Вероятно, ее версия была несколько ближе к действительности, чем вариант мандельштамовской вдовы, ведь в дневниковой записи Михаила Кузмина от 15 февраля 1909 года впервые упоминаемый Мандельштам обозван «Зинаидиным жидком»[102]. Выходит, что Гиппиус сочла нужным поделиться с коллегами по цеху своими впечатлениями от знакомства с новым молодым поэтом. Однако в письме Мандельштама к Максимилиану Волошину, отправленном в конце сентября 1909 года, с обидой рассказано о том, что, будучи «проездом в Гейдельберге», Дмитрий Сергеевич Мережковский «не пожелал выслушать ни строчки» (IV: 16) стихов «юного поэта».
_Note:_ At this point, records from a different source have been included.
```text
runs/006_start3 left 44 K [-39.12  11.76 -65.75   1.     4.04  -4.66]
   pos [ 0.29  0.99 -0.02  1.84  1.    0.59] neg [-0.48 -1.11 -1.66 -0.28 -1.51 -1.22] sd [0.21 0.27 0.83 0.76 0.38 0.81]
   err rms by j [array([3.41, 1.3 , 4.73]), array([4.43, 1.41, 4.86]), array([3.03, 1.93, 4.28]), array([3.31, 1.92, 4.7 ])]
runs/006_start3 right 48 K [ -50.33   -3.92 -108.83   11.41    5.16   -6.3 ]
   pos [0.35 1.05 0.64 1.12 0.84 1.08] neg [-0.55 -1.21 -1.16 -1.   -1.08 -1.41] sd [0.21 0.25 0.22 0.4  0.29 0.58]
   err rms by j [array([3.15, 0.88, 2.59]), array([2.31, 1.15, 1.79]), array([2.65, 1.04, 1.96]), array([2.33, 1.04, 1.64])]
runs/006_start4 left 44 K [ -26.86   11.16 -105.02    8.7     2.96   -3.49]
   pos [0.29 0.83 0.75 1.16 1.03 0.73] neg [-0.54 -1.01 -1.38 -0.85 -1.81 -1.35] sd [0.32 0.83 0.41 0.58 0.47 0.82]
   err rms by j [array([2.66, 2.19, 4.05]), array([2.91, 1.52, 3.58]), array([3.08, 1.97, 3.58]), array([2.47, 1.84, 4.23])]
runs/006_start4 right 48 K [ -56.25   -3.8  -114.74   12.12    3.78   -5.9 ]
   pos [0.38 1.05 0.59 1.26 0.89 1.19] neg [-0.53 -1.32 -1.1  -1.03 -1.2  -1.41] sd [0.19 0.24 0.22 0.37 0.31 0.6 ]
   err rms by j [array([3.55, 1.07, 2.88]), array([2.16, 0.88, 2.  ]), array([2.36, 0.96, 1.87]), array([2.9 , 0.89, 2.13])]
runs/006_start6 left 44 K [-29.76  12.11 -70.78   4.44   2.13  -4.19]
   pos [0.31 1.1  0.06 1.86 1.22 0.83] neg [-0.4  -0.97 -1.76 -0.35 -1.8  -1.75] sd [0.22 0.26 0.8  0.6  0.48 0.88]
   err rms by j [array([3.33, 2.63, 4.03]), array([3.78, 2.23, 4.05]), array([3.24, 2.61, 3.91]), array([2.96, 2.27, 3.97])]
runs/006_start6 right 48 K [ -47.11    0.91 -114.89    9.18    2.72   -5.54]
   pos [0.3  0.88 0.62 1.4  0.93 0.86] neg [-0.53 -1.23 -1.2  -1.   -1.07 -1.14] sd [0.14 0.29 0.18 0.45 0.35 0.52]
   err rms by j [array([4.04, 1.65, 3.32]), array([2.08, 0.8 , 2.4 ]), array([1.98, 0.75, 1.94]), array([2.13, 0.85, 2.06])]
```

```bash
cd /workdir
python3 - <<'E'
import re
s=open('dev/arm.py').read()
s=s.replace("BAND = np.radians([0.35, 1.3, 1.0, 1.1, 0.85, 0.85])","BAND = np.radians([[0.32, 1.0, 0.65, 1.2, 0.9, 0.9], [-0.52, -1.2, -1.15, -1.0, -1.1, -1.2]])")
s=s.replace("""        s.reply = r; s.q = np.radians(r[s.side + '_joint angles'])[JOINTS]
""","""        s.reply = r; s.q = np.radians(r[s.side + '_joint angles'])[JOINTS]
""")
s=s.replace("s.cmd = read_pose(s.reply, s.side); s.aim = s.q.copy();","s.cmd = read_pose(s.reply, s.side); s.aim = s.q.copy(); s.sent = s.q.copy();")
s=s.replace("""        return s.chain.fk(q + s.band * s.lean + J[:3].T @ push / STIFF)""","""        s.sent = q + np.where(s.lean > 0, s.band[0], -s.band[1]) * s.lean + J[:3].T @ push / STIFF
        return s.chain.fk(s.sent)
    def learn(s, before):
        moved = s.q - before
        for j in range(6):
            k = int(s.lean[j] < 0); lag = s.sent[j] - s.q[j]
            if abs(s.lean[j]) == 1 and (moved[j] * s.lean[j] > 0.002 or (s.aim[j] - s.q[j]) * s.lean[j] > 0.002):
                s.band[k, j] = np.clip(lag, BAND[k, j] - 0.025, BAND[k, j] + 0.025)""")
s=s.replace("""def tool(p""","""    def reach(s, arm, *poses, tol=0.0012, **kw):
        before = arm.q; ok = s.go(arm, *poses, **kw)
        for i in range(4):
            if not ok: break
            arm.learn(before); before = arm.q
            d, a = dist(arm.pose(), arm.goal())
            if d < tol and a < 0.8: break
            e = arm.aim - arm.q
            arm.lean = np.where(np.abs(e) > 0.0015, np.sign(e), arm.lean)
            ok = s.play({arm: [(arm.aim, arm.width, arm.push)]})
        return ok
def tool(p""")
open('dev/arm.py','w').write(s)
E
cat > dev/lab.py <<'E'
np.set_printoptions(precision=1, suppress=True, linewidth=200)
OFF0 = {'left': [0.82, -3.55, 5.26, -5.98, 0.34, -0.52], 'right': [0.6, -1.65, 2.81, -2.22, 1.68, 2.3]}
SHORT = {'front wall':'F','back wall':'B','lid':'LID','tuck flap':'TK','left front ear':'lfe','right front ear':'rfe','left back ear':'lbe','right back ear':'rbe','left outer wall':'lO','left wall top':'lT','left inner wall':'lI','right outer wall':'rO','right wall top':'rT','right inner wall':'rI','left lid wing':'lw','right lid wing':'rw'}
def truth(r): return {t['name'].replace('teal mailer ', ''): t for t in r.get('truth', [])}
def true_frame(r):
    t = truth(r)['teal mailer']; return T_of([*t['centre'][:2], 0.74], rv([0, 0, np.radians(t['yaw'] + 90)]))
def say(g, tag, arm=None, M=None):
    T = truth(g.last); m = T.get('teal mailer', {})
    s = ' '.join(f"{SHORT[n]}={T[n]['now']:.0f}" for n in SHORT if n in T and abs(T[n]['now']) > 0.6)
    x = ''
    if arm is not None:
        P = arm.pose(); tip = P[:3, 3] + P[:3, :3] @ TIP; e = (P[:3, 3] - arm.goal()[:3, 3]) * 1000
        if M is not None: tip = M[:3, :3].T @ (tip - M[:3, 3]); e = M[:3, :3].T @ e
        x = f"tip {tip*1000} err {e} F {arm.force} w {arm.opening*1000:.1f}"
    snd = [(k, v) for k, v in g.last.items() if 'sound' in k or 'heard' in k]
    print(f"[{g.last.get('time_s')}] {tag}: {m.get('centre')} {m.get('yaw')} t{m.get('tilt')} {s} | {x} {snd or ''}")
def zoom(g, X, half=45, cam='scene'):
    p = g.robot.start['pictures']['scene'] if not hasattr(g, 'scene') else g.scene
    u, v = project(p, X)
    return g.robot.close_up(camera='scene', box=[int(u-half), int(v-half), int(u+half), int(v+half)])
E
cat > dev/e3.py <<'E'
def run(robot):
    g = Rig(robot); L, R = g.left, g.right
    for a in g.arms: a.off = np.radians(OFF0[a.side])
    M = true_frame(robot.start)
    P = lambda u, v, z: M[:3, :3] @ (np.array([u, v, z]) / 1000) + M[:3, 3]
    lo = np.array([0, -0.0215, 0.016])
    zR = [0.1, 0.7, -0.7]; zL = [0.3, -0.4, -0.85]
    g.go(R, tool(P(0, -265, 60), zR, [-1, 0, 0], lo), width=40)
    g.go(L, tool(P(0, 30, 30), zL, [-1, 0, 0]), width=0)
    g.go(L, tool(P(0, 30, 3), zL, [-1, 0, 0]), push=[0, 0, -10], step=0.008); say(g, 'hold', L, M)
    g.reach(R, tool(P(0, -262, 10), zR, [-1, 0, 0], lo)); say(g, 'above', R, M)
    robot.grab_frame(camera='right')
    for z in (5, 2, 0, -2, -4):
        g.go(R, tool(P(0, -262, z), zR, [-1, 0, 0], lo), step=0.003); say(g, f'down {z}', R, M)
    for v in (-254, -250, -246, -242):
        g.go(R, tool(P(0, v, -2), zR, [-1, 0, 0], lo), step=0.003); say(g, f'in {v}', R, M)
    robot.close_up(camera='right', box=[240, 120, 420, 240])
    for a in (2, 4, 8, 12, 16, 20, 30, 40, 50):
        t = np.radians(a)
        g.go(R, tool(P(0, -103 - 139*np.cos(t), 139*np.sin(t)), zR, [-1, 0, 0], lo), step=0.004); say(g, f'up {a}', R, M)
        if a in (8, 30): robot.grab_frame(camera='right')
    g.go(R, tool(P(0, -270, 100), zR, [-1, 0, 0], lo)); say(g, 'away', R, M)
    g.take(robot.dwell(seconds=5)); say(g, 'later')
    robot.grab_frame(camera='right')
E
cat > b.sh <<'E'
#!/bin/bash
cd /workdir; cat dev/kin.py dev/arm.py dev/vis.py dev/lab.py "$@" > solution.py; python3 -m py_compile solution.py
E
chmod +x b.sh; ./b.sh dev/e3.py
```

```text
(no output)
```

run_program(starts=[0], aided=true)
В этом же письме, кстати сказать, оставленном адресатом без ответа, Мандельштам подводит горький и – одновременно – горделивый итог своим попыткам освоиться среди модернистов старшего поколения: «Оторванный от стихии русского языка более чем когда-либо, я вынужден составить сам о себе ясное суждение. Те, кто отказывают мне во внимании, только помогают мне в этом» (IV: 16).

«Символисты никогда его не приняли», – категорично утверждала в своих воспоминаниях о Мандельштаме Анна Ахматова[103].

5

В немецком городке Гейдельберге, где состоялось неудачное свидание Мандельштама с Мережковскими, находится один из самых известных в Европе университетов. «Гейдельберг того времени был Меккой, куда стремилась <…> русская учащаяся молодежь» (А.К. Тимирязев)[104]. Мандельштам приехал сюда в конце сентября – в начале октября 1909 года. 12 ноября он подал заявление с просьбой о зачислении в студенты романо-германского отделения философского факультета. «<П>ровел 2 семестра в Гейдельбергском ун<иверсите>те, занимаясь старофранцузским языком у Фрица <правильно: Фридриха Генриха Георга> Неймана» (из словарной справки)[105]. Впрочем, особого рвения к учебе Мандельштам, как и в Париже, не проявлял.

Основным его занятием в Гейдельберге продолжало оставаться писание стихов. Из них, а также из созданных чуть раньше стихотворений можно понять, какие настроения владели начинающим поэтом.